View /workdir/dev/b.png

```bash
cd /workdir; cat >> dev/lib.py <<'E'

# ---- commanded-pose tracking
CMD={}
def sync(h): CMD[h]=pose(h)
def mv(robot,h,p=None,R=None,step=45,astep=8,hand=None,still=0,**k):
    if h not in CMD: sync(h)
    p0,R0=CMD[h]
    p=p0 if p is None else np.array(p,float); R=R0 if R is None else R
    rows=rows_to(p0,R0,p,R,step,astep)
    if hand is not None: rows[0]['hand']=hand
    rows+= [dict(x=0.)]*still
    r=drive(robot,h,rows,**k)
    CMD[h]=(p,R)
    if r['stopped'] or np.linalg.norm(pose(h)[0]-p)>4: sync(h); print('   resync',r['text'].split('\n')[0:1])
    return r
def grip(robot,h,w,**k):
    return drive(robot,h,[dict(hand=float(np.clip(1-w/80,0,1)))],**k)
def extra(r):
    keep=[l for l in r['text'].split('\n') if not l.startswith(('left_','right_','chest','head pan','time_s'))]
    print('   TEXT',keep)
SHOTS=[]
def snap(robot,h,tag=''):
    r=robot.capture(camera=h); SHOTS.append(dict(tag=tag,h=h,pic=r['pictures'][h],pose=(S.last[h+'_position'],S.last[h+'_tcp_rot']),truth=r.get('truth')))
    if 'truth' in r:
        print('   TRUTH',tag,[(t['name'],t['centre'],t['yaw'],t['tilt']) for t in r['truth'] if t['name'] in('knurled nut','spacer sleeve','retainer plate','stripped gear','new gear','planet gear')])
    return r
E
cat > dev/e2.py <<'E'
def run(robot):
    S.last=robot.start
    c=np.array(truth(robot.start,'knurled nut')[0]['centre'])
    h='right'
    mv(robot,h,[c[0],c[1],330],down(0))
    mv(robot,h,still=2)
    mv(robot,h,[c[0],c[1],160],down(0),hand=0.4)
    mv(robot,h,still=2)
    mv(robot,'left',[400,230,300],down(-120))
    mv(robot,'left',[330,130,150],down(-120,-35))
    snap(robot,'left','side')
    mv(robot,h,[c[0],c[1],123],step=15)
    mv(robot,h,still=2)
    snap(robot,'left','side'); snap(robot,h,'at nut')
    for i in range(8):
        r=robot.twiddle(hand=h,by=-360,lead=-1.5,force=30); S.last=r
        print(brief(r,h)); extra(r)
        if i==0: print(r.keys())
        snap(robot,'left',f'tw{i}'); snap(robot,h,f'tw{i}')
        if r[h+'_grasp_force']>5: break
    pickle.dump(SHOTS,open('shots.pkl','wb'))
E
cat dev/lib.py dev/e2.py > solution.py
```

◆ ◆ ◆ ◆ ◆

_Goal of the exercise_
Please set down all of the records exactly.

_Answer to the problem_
View /workdir/dev/b.png

```bash
cd /workdir; cat >> dev/lib.py <<'E'

# ---- commanded-pose tracking
CMD={}
def sync(h): CMD[h]=pose(h)
def mv(robot,h,p=None,R=None,step=45,astep=8,hand=None,still=0,**k):
    if h not in CMD: sync(h)
    p0,R0=CMD[h]
    p=p0 if p is None else np.array(p,float); R=R0 if R is None else R
    rows=rows_to(p0,R0,p,R,step,astep)
    if hand is not None: rows[0]['hand']=hand
    rows+= [dict(x=0.)]*still
    r=drive(robot,h,rows,**k)
    CMD[h]=(p,R)
    if r['stopped'] or np.linalg.norm(pose(h)[0]-p)>4: sync(h); print('   resync',r['text'].split('\n')[0:1])
    return r
def grip(robot,h,w,**k):
    return drive(robot,h,[dict(hand=float(np.clip(1-w/80,0,1)))],**k)
def extra(r):
    keep=[l for l in r['text'].split('\n') if not l.startswith(('left_','right_','chest','head pan','time_s'))]
    print('   TEXT',keep)
SHOTS=[]
def snap(robot,h,tag=''):
    r=robot.capture(camera=h); SHOTS.append(dict(tag=tag,h=h,pic=r['pictures'][h],pose=(S.last[h+'_position'],S.last[h+'_tcp_rot']),truth=r.get('truth')))
    if 'truth' in r:
        print('   TRUTH',tag,[(t['name'],t['centre'],t['yaw'],t['tilt']) for t in r['truth'] if t['name'] in('knurled nut','spacer sleeve','retainer plate','stripped gear','new gear','planet gear')])
    return r
E
cat > dev/e2.py <<'E'
def run(robot):
    S.last=robot.start
    c=np.array(truth(robot.start,'knurled nut')[0]['centre'])
    h='right'
    mv(robot,h,[c[0],c[1],330],down(0))
    mv(robot,h,still=2)
    mv(robot,h,[c[0],c[1],160],down(0),hand=0.4)
    mv(robot,h,still=2)
    mv(robot,'left',[400,230,300],down(-120))
    mv(robot,'left',[330,130,150],down(-120,-35))
    snap(robot,'left','side')
    mv(robot,h,[c[0],c[1],123],step=15)
    mv(robot,h,still=2)
    snap(robot,'left','side'); snap(robot,h,'at nut')
    for i in range(8):
        r=robot.twiddle(hand=h,by=-360,lead=-1.5,force=30); S.last=r
        print(brief(r,h)); extra(r)
        if i==0: print(r.keys())
        snap(robot,'left',f'tw{i}'); snap(robot,h,f'tw{i}')
        if r[h+'_grasp_force']>5: break
    pickle.dump(SHOTS,open('shots.pkl','wb'))
E
cat dev/lib.py dev/e2.py > solution.py
```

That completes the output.